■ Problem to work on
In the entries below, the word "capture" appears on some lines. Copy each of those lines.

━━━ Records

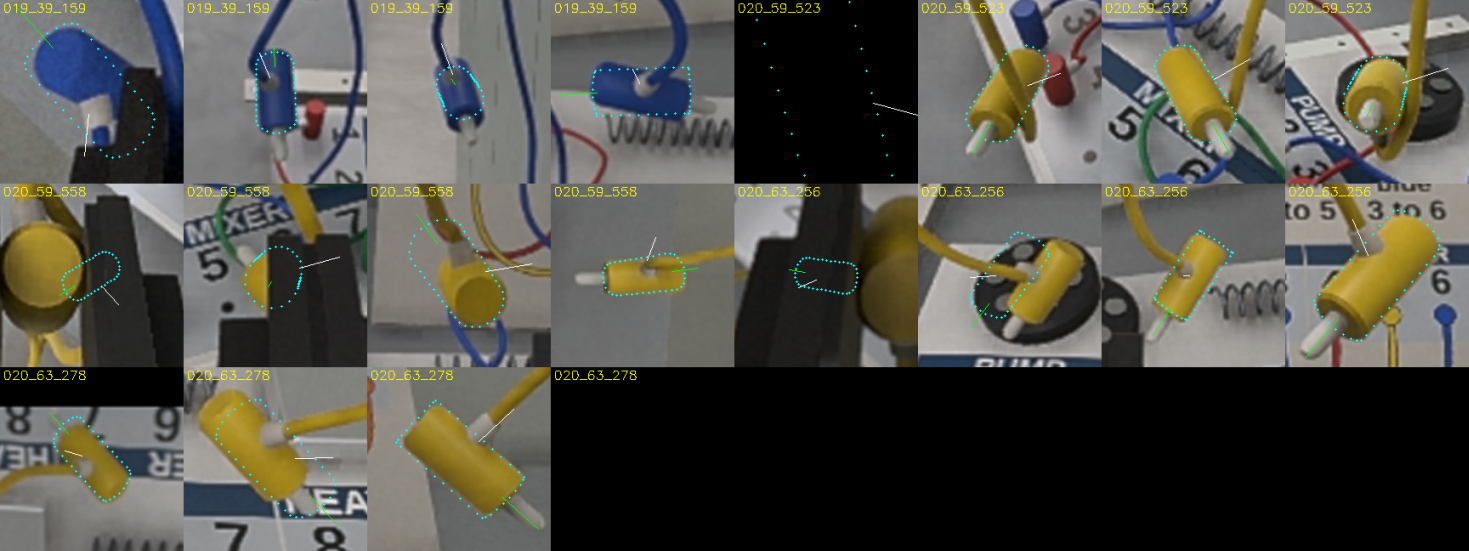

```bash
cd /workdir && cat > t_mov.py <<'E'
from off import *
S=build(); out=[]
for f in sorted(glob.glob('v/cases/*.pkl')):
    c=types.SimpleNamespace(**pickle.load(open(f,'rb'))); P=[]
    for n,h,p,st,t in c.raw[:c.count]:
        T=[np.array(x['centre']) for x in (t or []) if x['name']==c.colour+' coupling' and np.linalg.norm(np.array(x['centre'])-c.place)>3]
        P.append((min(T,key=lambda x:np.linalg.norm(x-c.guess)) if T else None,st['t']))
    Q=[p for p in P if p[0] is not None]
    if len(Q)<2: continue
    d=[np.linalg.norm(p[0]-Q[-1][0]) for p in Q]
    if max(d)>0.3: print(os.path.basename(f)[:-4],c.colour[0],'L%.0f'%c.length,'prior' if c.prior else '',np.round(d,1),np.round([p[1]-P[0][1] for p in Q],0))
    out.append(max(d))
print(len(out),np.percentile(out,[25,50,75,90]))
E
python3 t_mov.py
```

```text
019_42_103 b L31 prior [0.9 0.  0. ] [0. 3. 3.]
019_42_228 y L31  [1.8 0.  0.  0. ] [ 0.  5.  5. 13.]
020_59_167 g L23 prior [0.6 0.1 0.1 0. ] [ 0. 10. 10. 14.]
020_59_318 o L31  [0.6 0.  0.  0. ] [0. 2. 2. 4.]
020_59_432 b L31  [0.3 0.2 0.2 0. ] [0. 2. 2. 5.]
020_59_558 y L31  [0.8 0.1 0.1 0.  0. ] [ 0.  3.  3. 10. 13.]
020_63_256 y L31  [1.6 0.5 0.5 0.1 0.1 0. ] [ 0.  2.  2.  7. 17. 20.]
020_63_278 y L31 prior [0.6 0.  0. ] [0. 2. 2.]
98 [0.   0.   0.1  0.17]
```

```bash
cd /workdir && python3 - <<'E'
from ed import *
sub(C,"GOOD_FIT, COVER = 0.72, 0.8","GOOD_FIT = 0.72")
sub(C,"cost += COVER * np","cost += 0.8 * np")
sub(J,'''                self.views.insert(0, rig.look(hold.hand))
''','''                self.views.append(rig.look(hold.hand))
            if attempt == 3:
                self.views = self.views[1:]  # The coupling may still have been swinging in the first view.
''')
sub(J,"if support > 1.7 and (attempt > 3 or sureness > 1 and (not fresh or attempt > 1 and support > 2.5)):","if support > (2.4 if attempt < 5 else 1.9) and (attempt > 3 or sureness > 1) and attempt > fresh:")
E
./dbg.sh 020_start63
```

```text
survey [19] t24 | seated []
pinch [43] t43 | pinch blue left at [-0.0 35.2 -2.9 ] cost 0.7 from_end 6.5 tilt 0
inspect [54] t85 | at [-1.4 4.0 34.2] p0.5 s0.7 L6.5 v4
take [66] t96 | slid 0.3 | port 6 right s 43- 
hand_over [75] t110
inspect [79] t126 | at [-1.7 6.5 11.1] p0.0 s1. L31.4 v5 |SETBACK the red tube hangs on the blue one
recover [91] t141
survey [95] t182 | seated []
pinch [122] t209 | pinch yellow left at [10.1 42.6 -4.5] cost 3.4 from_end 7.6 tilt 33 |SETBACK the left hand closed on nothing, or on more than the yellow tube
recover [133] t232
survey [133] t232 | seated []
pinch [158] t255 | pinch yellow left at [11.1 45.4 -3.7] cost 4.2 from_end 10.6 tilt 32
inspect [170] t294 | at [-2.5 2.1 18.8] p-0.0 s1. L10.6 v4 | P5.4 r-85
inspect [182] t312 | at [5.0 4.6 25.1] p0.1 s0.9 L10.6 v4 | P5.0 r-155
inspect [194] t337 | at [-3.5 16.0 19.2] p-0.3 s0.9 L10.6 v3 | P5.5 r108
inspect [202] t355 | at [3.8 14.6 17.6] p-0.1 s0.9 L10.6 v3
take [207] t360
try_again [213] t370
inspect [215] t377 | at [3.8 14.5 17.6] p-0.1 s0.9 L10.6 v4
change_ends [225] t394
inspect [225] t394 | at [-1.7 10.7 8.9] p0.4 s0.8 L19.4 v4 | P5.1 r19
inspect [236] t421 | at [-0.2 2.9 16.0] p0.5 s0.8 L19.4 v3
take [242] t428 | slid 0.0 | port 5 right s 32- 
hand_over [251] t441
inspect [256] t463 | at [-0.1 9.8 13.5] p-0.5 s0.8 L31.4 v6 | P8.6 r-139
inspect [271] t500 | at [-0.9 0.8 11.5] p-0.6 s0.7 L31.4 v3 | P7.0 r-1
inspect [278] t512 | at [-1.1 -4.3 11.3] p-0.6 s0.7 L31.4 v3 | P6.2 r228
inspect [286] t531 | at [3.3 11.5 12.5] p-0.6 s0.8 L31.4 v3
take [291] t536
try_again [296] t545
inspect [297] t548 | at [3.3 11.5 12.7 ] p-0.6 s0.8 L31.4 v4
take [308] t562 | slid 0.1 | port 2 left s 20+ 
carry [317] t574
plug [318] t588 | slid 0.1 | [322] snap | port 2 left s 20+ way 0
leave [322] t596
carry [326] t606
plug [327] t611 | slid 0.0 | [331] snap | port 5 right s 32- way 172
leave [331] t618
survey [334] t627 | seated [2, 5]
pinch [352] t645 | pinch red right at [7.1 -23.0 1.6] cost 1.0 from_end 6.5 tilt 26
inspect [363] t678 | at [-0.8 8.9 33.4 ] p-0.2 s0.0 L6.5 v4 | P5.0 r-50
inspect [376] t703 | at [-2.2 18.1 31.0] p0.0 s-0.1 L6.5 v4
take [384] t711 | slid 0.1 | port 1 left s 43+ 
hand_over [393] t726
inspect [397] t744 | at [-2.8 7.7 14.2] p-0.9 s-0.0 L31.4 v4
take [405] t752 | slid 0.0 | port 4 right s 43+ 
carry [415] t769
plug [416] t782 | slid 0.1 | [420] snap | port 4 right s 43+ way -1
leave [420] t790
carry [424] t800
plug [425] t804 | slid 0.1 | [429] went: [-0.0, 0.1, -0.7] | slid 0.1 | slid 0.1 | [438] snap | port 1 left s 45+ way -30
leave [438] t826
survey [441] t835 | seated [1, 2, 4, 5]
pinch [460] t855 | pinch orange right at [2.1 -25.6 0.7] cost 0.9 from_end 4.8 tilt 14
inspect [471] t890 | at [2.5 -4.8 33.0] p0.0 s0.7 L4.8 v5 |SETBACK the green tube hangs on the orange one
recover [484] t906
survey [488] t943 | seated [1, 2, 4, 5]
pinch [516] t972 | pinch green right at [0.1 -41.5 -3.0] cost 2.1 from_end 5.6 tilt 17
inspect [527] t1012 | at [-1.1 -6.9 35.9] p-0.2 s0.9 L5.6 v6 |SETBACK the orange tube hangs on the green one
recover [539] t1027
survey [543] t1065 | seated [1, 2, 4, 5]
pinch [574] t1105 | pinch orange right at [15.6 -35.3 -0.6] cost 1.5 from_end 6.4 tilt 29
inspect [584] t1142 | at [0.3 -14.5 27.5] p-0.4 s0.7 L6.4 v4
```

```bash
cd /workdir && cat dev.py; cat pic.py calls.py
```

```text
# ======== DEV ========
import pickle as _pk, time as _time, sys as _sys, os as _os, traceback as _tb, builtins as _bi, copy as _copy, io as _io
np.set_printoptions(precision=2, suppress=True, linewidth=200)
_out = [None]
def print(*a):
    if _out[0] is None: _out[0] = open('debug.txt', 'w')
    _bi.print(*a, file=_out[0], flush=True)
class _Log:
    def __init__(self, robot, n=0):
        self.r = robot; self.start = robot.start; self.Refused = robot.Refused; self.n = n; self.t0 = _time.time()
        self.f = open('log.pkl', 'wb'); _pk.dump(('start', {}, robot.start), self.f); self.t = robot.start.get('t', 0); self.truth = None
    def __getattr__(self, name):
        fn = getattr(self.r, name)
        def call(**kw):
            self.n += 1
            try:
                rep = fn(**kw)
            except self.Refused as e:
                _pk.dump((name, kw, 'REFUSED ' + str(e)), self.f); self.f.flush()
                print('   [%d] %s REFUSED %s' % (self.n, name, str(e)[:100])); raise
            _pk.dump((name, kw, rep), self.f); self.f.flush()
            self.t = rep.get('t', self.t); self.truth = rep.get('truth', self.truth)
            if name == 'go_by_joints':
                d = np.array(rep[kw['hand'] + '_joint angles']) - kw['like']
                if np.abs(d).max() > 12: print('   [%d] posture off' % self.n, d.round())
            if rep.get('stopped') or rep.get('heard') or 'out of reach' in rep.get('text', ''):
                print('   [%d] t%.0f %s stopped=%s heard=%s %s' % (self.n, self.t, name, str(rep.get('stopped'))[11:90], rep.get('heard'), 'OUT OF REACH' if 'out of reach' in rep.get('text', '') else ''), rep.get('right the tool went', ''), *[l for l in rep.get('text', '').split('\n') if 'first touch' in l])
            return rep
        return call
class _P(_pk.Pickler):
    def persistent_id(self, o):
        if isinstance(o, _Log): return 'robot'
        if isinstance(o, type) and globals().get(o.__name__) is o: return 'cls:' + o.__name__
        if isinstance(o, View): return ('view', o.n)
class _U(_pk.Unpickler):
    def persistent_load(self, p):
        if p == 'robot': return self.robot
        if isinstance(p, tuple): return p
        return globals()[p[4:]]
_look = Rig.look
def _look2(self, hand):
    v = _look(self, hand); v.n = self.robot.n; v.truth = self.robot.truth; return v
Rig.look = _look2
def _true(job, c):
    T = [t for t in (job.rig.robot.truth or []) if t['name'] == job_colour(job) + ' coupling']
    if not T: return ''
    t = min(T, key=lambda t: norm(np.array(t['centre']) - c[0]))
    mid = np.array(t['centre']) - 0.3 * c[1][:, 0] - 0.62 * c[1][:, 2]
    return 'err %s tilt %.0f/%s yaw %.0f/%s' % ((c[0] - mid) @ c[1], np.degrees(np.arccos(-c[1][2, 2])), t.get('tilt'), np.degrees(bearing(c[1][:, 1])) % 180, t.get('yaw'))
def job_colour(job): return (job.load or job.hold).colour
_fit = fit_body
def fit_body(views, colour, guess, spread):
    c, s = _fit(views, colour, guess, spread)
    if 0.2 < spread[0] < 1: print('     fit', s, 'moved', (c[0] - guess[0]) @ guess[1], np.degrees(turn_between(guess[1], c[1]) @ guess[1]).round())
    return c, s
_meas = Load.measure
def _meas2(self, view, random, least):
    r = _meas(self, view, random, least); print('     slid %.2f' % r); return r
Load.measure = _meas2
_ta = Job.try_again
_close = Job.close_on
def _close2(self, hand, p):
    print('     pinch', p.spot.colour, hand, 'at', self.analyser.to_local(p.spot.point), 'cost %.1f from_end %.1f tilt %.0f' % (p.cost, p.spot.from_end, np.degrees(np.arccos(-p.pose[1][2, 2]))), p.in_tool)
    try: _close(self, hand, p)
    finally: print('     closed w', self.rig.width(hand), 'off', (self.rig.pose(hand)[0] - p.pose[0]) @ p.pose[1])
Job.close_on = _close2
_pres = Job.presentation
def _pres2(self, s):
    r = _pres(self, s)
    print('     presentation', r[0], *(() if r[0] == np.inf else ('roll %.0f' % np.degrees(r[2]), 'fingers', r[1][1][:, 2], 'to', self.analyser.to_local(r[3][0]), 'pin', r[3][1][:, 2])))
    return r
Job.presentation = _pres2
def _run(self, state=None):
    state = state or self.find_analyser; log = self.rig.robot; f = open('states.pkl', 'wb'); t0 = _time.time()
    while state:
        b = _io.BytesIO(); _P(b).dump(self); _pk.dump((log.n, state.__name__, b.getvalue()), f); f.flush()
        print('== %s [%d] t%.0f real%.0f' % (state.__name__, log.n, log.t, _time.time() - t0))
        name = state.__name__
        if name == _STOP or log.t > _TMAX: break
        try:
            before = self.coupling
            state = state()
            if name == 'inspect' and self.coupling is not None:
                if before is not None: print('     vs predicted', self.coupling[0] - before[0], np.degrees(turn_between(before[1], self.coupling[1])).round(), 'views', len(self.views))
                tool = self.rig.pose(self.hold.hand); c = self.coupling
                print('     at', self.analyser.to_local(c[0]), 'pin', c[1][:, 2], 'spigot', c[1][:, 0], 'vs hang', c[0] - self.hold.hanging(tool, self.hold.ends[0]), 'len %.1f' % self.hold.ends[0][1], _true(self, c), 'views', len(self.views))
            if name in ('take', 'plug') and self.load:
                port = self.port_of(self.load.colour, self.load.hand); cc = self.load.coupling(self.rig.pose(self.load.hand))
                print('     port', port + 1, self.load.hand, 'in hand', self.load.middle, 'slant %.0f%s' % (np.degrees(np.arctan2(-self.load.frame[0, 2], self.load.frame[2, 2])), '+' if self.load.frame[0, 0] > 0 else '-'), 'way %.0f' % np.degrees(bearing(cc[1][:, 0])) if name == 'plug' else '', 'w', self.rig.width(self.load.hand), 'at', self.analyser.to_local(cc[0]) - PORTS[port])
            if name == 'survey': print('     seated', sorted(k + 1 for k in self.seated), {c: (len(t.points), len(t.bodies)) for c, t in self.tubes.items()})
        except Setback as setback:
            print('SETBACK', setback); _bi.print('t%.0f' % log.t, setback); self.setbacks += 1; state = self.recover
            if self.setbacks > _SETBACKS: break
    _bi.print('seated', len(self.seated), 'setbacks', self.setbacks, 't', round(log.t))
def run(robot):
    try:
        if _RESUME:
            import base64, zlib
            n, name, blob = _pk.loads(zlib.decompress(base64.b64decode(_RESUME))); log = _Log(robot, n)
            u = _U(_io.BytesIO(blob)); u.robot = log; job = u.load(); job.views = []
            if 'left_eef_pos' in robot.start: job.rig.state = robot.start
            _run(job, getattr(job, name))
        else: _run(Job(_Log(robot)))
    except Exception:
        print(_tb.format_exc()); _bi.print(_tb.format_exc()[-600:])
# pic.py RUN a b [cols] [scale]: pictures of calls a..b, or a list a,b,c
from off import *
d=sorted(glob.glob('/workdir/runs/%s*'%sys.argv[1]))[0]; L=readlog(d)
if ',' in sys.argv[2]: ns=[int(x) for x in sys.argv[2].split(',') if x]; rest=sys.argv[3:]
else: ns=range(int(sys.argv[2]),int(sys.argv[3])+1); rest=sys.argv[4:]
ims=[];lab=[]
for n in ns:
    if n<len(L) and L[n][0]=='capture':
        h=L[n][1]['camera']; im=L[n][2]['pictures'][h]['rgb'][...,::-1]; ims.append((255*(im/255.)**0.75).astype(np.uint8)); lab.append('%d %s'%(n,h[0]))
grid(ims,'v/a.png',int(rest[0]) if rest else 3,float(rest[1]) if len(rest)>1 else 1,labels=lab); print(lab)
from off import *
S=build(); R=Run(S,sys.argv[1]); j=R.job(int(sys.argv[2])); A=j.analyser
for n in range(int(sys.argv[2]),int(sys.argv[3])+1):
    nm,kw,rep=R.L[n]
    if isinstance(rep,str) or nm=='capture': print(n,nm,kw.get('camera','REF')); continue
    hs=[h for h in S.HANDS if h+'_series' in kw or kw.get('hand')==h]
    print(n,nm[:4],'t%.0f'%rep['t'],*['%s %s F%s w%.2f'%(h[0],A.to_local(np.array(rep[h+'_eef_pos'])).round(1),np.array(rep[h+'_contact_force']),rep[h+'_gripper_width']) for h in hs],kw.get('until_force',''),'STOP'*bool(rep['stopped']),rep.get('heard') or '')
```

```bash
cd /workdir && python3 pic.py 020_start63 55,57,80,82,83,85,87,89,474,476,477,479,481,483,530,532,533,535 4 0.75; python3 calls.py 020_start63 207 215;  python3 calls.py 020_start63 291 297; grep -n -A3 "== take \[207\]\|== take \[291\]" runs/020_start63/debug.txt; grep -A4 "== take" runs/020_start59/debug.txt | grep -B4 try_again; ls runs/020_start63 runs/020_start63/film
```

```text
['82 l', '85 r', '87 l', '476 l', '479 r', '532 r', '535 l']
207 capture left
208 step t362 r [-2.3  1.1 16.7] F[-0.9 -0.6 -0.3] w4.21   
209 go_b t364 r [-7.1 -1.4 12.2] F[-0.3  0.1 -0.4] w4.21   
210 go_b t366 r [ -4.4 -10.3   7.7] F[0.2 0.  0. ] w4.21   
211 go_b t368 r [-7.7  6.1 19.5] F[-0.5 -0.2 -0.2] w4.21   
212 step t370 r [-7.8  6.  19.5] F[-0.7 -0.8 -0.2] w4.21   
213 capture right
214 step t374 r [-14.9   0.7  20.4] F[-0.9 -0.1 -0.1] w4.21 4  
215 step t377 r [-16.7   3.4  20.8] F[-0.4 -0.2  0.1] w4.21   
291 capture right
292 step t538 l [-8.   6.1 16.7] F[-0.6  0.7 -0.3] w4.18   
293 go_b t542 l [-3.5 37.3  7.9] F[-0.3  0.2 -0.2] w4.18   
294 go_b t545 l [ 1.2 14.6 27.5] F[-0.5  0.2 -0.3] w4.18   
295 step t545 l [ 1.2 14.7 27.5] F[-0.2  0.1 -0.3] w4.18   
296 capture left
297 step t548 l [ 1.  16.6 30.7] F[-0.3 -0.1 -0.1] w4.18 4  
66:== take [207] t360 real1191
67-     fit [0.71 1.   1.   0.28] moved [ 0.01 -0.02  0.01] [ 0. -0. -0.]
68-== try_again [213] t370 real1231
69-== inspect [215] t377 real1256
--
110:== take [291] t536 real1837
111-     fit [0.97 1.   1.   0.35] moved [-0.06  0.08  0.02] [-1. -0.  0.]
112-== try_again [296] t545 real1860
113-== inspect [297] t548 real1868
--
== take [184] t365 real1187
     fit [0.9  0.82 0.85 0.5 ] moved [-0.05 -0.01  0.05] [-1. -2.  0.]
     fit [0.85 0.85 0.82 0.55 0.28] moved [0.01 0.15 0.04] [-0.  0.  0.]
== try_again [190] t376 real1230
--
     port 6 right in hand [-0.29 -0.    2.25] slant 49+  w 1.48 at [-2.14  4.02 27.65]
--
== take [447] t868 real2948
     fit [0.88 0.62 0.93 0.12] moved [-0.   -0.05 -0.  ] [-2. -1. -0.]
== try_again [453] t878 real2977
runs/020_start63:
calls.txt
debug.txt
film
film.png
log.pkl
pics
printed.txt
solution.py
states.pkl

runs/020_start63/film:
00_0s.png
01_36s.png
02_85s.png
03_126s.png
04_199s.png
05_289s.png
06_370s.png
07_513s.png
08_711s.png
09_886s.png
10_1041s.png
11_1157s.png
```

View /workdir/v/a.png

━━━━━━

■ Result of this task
    if n<len(L) and L[n][0]=='capture':
    if isinstance(rep,str) or nm=='capture': print(n,nm,kw.get('camera','REF')); continue
207 capture left
213 capture right
291 capture right
296 capture left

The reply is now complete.